Satoh T, Cohen H T, Katz A I
Department of Medicine, University of Chicago Pritzker School of Medicine, Illinois 60637.
Am J Physiol. 1993 Sep;265(3 Pt 2):F399-405. doi: 10.1152/ajprenal.1993.265.3.F399.
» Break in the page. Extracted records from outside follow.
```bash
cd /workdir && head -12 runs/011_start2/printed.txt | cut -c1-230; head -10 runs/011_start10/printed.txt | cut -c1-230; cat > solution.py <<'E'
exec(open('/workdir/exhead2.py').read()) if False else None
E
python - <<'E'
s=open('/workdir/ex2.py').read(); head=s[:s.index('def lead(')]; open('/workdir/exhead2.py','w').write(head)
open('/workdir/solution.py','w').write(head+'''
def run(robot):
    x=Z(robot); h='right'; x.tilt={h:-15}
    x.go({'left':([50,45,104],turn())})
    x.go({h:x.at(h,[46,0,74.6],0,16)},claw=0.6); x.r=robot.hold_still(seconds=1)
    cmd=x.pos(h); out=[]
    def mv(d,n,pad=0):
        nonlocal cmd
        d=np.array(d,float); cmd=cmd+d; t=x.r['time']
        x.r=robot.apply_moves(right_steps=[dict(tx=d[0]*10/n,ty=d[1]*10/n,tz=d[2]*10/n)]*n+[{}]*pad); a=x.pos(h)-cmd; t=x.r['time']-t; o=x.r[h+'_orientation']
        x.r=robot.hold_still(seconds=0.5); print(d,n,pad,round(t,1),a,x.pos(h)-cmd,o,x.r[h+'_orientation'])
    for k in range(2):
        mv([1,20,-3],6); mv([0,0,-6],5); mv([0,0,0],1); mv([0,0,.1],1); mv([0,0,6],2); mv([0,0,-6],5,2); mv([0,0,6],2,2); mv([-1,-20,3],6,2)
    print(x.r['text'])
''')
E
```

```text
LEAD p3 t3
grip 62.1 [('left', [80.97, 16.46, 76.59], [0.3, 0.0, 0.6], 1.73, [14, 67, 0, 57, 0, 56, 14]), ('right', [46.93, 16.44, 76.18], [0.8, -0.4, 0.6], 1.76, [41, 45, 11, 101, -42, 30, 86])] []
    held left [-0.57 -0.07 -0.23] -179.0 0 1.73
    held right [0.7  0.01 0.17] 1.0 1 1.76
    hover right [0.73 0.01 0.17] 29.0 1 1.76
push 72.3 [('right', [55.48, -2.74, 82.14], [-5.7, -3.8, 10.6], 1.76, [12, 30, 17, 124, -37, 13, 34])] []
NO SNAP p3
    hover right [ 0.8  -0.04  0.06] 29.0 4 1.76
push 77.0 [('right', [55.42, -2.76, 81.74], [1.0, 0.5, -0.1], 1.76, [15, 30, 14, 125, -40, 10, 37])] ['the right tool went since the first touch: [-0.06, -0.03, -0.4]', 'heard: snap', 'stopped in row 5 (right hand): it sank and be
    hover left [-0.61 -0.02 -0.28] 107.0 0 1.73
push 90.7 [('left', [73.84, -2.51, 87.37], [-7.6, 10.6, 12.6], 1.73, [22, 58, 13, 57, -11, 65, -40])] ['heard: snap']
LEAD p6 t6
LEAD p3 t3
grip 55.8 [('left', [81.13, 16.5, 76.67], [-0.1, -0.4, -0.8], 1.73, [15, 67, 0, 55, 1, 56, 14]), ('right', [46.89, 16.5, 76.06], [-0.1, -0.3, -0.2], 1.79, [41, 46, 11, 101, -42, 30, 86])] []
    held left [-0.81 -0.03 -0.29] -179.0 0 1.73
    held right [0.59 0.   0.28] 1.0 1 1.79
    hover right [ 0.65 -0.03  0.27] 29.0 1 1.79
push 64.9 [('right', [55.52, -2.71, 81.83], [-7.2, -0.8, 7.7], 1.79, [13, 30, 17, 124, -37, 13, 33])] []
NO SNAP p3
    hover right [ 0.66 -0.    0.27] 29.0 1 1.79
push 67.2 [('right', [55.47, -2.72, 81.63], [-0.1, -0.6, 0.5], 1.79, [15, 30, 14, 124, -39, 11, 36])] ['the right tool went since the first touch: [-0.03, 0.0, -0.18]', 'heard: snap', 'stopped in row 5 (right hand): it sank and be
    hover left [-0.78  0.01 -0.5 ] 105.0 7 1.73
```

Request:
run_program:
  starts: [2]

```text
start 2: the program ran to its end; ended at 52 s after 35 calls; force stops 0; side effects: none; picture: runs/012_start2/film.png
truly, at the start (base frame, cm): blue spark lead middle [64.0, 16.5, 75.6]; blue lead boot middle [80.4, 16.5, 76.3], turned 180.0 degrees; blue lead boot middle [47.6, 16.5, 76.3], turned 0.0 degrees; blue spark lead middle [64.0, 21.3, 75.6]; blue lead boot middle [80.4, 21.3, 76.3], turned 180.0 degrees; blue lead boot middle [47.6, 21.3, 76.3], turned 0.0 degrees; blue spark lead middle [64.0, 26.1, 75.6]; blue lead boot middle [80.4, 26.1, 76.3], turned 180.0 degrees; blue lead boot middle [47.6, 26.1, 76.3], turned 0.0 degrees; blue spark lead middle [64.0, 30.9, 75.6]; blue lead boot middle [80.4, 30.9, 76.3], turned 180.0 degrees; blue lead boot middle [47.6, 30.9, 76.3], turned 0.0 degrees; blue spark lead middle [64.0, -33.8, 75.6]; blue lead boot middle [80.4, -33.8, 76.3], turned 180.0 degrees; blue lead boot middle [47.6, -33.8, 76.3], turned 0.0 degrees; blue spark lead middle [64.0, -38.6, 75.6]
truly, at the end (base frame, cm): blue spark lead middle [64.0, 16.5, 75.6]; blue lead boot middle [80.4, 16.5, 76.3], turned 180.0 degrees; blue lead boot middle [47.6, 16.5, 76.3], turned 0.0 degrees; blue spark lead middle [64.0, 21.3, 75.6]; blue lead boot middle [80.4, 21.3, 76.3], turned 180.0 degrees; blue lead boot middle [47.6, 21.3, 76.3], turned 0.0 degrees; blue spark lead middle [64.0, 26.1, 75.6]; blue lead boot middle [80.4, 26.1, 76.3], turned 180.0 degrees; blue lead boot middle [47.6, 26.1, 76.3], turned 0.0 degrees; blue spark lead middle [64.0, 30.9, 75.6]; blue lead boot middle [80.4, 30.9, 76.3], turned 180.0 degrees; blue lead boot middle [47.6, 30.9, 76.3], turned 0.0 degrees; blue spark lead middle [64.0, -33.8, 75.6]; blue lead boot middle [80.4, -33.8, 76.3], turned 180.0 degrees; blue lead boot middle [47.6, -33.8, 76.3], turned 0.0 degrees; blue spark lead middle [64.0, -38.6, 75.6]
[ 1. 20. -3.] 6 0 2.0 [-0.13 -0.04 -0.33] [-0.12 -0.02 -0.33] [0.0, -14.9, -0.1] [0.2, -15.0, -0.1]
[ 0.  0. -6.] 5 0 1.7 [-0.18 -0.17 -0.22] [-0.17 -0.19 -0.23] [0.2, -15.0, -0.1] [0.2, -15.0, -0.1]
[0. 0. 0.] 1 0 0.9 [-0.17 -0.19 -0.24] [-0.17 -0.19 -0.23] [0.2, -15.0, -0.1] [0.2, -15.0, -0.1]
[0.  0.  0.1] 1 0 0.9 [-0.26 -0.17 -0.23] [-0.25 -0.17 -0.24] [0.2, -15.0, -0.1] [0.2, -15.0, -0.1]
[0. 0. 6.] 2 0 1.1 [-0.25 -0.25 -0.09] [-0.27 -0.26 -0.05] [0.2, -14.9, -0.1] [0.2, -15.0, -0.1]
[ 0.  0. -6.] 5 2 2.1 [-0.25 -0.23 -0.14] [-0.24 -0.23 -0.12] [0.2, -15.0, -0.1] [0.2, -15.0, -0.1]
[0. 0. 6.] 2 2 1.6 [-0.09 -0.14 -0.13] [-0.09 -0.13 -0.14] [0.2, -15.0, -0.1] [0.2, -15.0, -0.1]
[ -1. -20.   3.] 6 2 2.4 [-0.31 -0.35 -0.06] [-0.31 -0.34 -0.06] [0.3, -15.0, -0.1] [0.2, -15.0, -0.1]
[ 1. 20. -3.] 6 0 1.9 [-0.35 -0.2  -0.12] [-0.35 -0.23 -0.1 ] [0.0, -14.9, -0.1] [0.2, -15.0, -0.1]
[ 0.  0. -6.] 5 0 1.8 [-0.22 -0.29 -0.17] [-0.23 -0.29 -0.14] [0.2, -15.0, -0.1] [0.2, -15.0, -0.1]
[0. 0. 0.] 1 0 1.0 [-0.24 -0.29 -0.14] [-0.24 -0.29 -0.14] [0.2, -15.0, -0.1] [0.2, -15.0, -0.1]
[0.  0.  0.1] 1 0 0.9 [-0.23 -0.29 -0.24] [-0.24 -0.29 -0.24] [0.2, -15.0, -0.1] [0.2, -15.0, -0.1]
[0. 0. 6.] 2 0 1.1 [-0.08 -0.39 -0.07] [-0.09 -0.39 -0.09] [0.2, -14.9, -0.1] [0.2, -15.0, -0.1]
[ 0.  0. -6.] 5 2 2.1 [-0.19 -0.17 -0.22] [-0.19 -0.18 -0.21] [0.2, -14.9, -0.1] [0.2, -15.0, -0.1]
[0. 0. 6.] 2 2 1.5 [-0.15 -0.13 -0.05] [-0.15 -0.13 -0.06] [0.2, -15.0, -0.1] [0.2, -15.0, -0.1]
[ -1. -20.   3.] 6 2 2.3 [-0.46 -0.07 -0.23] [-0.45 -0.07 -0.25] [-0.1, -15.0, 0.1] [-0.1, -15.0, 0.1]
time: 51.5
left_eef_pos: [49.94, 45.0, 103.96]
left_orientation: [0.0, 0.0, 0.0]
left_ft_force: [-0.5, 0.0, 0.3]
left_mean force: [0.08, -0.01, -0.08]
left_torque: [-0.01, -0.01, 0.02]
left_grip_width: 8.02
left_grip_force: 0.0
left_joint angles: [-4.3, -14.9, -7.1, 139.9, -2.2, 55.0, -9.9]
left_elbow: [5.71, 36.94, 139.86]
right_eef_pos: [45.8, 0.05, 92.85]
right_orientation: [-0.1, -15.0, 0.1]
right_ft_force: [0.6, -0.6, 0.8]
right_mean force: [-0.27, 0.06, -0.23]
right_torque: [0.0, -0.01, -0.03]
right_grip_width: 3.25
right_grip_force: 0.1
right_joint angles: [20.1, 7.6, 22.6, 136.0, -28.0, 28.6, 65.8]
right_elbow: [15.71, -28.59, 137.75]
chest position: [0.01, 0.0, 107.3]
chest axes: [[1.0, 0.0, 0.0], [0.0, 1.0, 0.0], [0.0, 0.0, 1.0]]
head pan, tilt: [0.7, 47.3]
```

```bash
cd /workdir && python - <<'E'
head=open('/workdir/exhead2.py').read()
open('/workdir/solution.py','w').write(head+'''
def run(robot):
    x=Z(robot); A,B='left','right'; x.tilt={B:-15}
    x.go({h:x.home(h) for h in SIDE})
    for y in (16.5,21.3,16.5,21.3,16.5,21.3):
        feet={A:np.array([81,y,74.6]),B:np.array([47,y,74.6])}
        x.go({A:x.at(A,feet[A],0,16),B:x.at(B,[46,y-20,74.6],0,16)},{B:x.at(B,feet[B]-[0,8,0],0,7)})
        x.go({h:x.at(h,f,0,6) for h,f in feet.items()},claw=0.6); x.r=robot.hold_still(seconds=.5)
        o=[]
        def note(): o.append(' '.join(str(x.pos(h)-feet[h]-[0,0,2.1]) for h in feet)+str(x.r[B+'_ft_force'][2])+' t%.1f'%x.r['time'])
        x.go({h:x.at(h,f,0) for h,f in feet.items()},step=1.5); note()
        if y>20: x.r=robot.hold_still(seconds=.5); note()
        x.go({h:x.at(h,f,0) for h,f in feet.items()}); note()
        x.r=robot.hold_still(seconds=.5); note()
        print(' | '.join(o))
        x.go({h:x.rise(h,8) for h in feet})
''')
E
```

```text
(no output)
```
We recently reported a novel intracellular mechanism of Na-K-adenosinetriphosphatase (Na-K-ATPase) regulation in the cortical collecting duct (CCD) by agents that increase cell adenosine 3',5'-cyclic monophosphate (cAMP), which involves stimulation of protein kinase A (PKA) and phospholipase A2 (PLA2). We now determined whether this mechanism also operates in other nephron segments. In the medullary thick ascending limb (MTAL) dopamine, the DA1 agonist fenoldopam, forskolin, or dibutyryl-cAMP inhibited Na-K-ATPase activity, similar to results in CCD. In both segments this effect was blocked by 20-residue inhibitory peptide (IP20), a peptide inhibitor of PKA, but not by staurosporine, a protein kinase C (PKC) inhibitor. PKC activators phorbol 12-myristate 13-acetate, phorbol 12,13-dibutyrate, and 1,2-myristate 13-acetate, phorbol 12,13-dibutyrate, and 1,2-dioctanoylglycerol had no effect on Na-K pump activity in either CCD or MTAL. In contrast, all three PKC activators inhibited pump activity in the proximal convoluted tubule (PCT), an effect reproduced only by dopamine or by parathyroid hormone [PTH-(1-34)]. In PCT the pump inhibition by dopamine or PTH-(1-34) was abolished by staurosporine but not by IP20. The PLA2 inhibitor mepacrine prevented the effect of all agents, and arachidonic acid produced a dose-dependent pump inhibition in each of the three segments studied. We conclude that intracellular mechanisms of Na-K-ATPase regulation differ along the nephron, as they involve activation of PKA in CCD and MTAL and of PKC in PCT. These two pathways probably share a common mechanism in stimulating PLA2, arachidonic acid release, and production of eicosanoids in both the proximal and distal nephron.
我们最近报道了一种在皮质集合管(CCD)中由增加细胞3',5'-环磷酸腺苷(cAMP)的物质调控钠钾-三磷酸腺苷酶(Na-K-ATPase)的新的细胞内机制,该机制涉及蛋白激酶A(PKA)和磷脂酶A2(PLA2)的刺激。我们现在确定这种机制是否也在其他肾单位节段起作用。在髓袢升支粗段(MTAL),多巴胺、DA1激动剂非诺多泮、福斯可林或二丁酰-cAMP抑制Na-K-ATPase活性,这与在CCD中的结果相似。在这两个节段中,这种效应均被20个氨基酸的抑制性肽(IP20,一种PKA的肽抑制剂)阻断,但未被蛋白激酶C(PKC)抑制剂星形孢菌素阻断。PKC激活剂佛波酯12-肉豆蔻酸酯13-乙酸酯、佛波酯12,13-二丁酸酯以及1,2-二辛酰甘油对CCD或MTAL中的钠钾泵活性均无影响。相反,所有这三种PKC激活剂均抑制近端小管(PCT)中的泵活性,这种效应仅由多巴胺或甲状旁腺激素[PTH-(1-34)]产生。在PCT中,多巴胺或PTH-(1-34)对泵的抑制作用被星形孢菌素消除,但未被IP20消除。PLA2抑制剂米帕林可阻止所有物质的作用,并且花生四烯酸在研究的三个节段中均产生剂量依赖性的泵抑制作用。我们得出结论,Na-K-ATPase调控的细胞内机制在肾单位中各不相同,因为它们在CCD和MTAL中涉及PKA的激活,而在PCT中涉及PKC的激活。这两条途径可能在刺激PLA2、花生四烯酸释放以及在近端和远端肾单位中产生类花生酸方面具有共同机制。